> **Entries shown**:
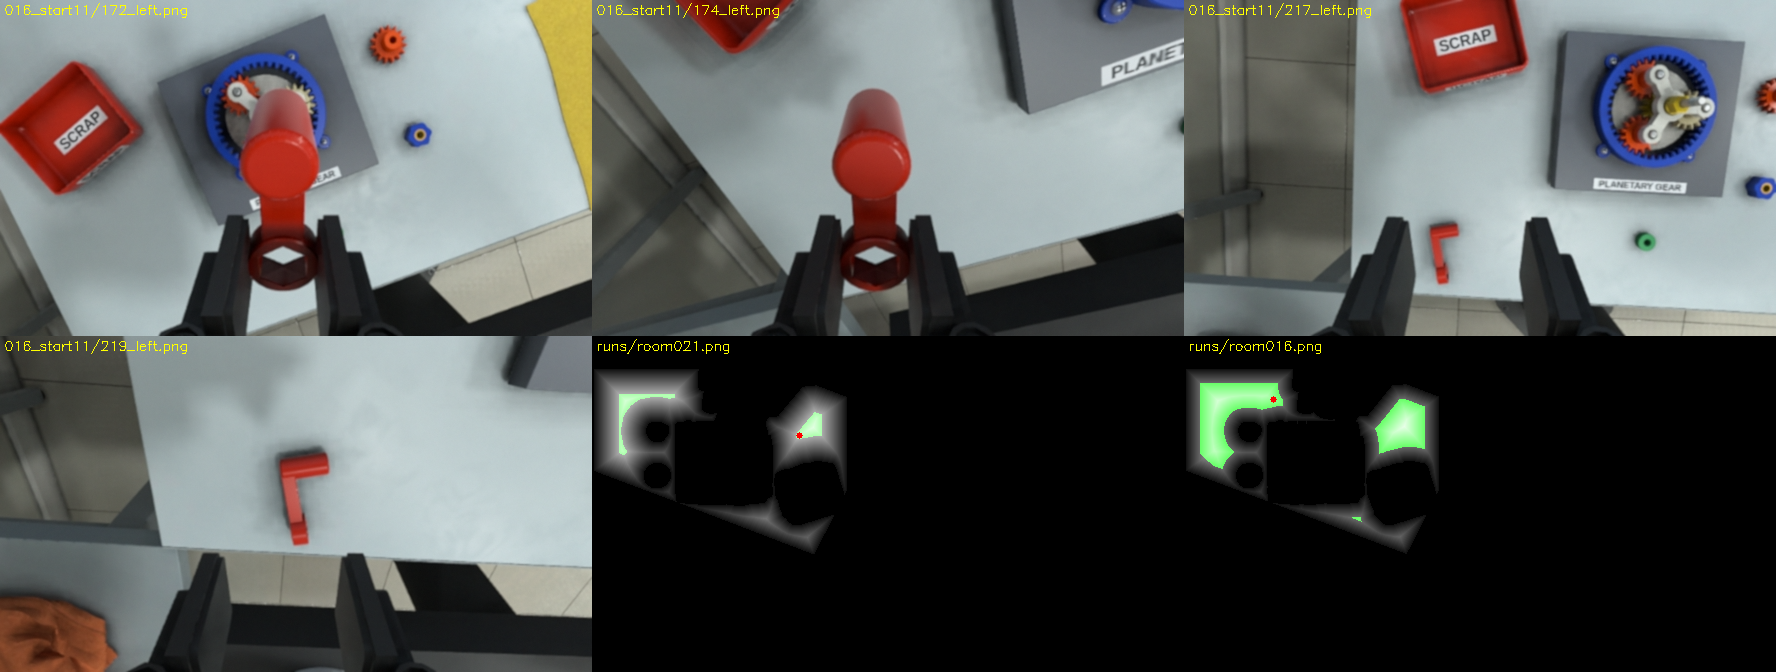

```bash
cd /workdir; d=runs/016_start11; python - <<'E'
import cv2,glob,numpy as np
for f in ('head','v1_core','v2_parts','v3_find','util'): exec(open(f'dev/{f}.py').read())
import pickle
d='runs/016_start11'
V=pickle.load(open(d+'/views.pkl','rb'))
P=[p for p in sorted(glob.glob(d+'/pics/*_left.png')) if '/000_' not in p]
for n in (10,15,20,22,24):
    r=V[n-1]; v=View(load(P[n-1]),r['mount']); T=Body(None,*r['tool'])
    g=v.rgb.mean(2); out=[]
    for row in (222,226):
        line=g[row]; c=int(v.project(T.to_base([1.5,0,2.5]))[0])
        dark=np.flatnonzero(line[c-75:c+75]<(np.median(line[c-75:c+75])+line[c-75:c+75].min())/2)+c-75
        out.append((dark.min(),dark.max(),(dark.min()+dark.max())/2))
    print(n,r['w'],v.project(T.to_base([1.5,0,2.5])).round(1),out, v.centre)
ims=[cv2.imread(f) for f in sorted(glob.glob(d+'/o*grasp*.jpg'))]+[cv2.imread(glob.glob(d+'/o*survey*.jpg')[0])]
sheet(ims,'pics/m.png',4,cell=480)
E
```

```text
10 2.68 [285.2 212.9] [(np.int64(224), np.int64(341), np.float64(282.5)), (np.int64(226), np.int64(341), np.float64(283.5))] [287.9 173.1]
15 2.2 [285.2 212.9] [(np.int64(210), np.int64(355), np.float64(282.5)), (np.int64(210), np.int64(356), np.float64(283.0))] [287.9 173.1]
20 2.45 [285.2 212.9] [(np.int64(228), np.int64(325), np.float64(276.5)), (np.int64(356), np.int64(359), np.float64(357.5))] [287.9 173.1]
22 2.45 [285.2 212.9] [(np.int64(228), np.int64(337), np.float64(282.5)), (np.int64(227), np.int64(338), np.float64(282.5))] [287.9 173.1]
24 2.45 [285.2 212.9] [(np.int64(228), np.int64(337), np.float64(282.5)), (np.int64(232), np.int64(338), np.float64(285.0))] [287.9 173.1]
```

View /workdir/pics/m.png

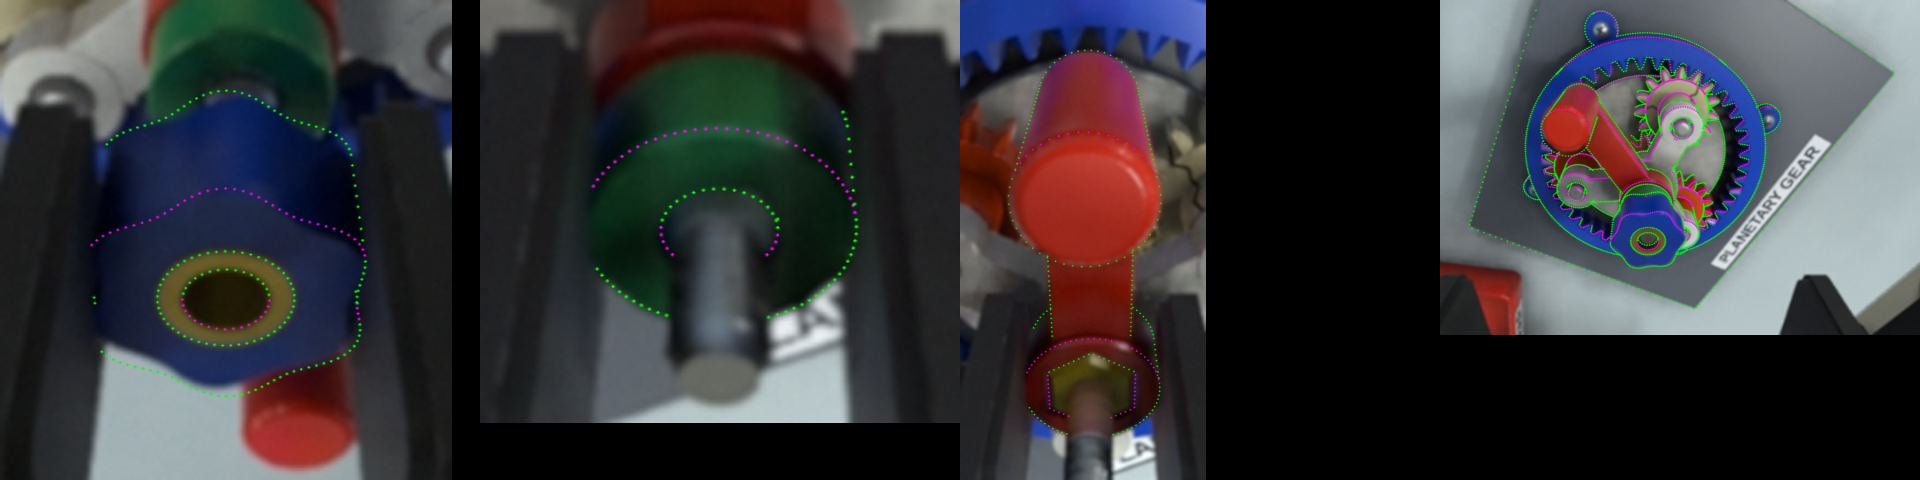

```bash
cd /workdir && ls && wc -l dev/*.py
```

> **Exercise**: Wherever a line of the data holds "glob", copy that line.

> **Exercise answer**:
import cv2,glob,numpy as np
P=[p for p in sorted(glob.glob(d+'/pics/*_left.png')) if '/000_' not in p]
ims=[cv2.imread(f) for f in sorted(glob.glob(d+'/o*grasp*.jpg'))]+[cv2.imread(glob.glob(d+'/o*survey*.jpg')[0])]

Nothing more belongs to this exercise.